The next wave of innovation

Mark Storm Mark Vernooij
September 16th, 2019
Article by: Mark Storm, Mark Vernooij
The next wave of innovation

Innovation comes in many different guises but it is fair to say that the most recent wave of innovation has been dominated by Silicon Valley's adage "move fast and break things." And despite all the talk about "making the world a better place," almost all of it has been about "markets" – markets for taxis, holiday rentals, songs, household help, basic consumer goods, and so on. What these markets have in common is that they are reigned by algorithms which turn even the tiniest everyday human interaction into an anonymous market exchange.

 

This wave of innovation has, no doubt, made many things more efficient, more convenient, but a more efficient world isn't necessarily the "better place" we were promised.
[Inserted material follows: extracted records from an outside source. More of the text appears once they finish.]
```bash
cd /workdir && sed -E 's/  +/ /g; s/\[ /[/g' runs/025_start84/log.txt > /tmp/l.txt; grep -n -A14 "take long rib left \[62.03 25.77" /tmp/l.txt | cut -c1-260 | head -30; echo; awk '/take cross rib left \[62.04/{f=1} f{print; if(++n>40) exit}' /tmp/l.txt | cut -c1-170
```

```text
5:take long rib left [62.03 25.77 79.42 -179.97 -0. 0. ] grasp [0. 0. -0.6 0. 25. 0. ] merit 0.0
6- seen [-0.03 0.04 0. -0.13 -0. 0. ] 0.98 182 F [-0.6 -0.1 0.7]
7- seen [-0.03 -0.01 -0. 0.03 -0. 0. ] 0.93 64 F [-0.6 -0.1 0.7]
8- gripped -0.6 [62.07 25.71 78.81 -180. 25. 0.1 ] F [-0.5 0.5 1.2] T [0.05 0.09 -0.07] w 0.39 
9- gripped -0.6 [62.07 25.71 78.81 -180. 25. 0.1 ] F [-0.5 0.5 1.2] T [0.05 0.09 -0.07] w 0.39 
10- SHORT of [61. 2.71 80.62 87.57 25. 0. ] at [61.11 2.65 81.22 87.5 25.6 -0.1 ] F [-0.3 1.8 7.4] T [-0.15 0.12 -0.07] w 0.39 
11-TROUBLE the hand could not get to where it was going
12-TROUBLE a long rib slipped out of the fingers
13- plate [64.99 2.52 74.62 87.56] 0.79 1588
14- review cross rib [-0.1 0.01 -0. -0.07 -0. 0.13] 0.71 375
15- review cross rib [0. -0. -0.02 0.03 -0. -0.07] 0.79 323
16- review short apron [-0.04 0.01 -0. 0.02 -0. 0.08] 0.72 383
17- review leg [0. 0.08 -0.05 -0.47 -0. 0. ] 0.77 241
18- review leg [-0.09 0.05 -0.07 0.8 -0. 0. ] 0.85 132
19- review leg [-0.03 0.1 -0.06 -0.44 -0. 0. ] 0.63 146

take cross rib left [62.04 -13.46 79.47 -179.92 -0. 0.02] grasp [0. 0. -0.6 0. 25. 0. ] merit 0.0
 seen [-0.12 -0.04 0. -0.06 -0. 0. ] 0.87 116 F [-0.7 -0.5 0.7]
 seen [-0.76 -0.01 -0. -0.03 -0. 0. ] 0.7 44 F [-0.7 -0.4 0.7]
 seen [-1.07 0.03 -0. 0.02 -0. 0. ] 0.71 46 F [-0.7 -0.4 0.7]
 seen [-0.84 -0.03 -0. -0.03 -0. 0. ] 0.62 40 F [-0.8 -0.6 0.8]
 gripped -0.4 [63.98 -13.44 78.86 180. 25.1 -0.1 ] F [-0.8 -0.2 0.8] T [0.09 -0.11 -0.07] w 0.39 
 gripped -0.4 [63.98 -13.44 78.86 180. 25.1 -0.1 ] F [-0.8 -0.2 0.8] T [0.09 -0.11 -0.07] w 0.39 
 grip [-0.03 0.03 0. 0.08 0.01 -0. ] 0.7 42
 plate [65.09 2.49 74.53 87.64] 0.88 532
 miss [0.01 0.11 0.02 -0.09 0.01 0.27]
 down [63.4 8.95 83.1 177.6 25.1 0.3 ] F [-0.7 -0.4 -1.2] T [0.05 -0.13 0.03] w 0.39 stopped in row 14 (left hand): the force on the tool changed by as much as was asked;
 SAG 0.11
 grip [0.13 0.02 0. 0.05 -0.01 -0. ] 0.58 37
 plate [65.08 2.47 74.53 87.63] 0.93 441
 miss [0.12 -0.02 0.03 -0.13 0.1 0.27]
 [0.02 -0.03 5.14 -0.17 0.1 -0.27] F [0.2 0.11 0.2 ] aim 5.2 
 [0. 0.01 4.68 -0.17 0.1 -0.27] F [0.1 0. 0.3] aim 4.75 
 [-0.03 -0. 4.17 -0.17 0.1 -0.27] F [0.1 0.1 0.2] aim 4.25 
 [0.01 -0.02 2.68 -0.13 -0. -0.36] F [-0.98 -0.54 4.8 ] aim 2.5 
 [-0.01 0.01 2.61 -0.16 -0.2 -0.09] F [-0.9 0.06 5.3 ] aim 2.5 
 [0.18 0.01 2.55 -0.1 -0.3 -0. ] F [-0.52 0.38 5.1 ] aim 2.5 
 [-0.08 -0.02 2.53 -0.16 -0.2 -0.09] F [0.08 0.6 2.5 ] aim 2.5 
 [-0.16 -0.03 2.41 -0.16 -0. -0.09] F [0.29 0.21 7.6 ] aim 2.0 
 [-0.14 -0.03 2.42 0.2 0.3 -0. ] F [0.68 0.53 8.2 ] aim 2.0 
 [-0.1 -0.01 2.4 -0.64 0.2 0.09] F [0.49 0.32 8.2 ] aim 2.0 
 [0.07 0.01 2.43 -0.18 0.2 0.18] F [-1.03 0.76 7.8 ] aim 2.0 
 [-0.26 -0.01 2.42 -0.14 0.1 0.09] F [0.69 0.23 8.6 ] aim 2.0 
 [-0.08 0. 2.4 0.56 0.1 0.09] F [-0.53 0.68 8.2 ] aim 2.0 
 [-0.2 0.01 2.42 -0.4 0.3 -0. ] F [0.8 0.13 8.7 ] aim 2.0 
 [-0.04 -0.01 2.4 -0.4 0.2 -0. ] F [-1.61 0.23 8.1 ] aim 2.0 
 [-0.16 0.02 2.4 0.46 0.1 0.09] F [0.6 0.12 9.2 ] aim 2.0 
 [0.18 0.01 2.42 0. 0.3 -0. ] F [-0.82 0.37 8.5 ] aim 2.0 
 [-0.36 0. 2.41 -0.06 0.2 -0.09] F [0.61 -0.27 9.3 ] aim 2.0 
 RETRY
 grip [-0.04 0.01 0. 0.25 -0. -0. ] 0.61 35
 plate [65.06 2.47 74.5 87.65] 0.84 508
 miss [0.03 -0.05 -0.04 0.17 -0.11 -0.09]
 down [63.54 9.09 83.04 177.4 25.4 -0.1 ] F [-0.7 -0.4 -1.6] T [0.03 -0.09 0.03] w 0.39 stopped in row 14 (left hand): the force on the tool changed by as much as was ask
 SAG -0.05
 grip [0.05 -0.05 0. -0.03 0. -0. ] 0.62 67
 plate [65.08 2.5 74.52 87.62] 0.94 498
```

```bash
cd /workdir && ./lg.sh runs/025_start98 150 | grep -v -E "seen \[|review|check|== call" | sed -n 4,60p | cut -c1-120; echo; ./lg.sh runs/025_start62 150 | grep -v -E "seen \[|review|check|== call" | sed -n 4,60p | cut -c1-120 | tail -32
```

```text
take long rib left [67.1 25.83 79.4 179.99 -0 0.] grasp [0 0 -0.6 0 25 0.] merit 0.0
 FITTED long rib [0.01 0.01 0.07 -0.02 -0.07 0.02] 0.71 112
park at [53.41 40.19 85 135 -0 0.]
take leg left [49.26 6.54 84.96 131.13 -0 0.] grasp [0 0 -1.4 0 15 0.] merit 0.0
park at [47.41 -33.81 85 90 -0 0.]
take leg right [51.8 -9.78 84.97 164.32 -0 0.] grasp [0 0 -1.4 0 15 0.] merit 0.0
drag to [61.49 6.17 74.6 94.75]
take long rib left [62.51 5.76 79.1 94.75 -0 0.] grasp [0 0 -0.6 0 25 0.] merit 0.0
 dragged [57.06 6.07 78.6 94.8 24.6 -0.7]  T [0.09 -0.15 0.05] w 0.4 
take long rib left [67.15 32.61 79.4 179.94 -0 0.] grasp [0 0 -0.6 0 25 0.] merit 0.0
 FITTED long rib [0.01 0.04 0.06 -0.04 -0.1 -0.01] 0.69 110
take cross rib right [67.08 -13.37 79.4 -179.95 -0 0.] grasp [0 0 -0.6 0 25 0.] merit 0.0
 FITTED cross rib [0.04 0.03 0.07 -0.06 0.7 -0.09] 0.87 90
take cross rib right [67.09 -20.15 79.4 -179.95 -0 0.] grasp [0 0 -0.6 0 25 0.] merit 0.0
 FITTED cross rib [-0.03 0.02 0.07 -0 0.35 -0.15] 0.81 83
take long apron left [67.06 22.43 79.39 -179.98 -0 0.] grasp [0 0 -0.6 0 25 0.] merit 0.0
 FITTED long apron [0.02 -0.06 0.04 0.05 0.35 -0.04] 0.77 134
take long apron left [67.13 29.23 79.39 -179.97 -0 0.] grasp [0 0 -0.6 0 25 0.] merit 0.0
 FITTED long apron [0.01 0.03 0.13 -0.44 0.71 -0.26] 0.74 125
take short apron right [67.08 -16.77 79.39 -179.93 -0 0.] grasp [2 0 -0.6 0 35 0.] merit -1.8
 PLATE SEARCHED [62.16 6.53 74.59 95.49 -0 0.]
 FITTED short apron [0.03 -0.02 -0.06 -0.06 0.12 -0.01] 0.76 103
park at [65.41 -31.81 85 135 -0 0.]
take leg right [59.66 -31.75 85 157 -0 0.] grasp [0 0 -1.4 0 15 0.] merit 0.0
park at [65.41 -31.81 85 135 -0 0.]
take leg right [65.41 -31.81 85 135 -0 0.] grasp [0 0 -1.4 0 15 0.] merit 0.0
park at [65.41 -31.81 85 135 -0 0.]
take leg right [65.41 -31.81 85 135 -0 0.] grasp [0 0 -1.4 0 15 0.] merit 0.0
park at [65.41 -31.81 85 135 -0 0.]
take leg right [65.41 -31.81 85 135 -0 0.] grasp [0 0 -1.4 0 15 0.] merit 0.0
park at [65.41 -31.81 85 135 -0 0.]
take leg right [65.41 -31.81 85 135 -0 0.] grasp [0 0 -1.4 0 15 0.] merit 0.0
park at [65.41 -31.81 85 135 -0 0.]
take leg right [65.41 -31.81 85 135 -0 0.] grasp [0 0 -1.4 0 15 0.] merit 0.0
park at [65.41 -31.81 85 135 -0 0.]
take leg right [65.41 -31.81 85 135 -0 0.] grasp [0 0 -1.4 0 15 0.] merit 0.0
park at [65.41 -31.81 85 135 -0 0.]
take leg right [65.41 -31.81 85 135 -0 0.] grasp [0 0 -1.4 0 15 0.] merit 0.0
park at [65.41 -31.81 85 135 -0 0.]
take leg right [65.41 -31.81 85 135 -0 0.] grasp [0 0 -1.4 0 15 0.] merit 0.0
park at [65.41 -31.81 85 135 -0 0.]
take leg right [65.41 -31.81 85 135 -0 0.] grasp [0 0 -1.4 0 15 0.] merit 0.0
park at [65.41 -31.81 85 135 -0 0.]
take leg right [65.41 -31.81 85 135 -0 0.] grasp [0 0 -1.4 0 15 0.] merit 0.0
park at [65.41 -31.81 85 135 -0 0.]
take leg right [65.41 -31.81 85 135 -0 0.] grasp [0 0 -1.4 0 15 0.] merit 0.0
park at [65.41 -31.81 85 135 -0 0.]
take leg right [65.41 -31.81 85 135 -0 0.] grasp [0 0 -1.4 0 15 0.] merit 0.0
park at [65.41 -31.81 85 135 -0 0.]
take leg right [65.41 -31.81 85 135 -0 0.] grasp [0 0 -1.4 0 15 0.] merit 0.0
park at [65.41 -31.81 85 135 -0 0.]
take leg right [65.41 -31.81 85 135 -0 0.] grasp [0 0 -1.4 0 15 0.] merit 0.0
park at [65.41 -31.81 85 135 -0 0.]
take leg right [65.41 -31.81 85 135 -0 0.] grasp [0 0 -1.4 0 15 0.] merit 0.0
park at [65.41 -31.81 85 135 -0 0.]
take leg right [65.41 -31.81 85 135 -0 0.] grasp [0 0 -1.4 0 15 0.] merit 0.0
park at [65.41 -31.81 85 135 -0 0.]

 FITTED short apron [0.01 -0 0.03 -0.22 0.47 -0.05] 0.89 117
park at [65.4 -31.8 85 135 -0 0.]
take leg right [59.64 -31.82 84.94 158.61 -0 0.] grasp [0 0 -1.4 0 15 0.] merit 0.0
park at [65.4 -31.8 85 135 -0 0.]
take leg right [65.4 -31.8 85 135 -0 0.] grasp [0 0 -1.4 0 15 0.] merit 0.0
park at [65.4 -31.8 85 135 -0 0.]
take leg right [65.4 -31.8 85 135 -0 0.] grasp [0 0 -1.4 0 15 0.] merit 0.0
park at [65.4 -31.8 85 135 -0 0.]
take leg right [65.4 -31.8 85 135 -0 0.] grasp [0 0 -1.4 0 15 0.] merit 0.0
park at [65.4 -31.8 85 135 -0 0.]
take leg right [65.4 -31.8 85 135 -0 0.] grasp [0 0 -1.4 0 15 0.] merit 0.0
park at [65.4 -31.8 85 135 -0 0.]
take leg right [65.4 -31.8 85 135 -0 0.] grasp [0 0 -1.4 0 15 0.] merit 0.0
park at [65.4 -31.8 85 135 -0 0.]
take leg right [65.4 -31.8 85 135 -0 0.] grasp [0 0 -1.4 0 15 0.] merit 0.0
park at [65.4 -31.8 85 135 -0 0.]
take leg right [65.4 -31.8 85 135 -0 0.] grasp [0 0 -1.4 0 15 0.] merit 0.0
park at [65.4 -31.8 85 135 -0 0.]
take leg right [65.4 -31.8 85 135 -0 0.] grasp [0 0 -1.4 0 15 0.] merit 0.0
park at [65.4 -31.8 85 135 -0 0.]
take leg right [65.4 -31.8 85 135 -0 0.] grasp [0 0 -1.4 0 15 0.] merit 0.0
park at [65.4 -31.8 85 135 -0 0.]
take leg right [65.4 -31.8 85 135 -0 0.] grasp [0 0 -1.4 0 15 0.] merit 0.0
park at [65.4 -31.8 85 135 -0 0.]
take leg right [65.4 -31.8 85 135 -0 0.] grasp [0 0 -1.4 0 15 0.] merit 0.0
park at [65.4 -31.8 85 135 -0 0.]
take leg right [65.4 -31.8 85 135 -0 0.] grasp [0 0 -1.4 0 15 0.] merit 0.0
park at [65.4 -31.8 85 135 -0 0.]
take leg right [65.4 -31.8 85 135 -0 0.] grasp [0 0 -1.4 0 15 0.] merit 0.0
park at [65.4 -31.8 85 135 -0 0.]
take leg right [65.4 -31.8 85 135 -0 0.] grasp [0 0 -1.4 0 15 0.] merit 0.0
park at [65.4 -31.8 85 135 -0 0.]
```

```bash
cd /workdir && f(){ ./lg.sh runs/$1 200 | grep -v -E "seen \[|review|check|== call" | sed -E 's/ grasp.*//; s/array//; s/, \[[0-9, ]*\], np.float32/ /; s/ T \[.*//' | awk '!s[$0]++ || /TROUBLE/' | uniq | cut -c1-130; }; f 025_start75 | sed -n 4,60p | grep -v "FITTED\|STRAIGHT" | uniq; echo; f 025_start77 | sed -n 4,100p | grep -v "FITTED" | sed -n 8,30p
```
According to Allison Arieff in Solving All the Wrong Problems, "We are overloaded daily with new discoveries, patents and inventions all promising a better life, but that better life has not been forthcoming for most. In fact, the bulk [...] targets a very specific (and tiny!) slice of the population [and] for most people working on such projects, the goal is basically to provide for themselves everything that their mothers no longer do." 

 

But is this future we want? Is this truly the best we can do given the many fundamental challenges humanity is currently facing and the action needed to be able to deal with these challenges head-on? If the answers to these questions is “no,” what should the next stage of innovation then look like? Which problems should it address and how might we go about doing that?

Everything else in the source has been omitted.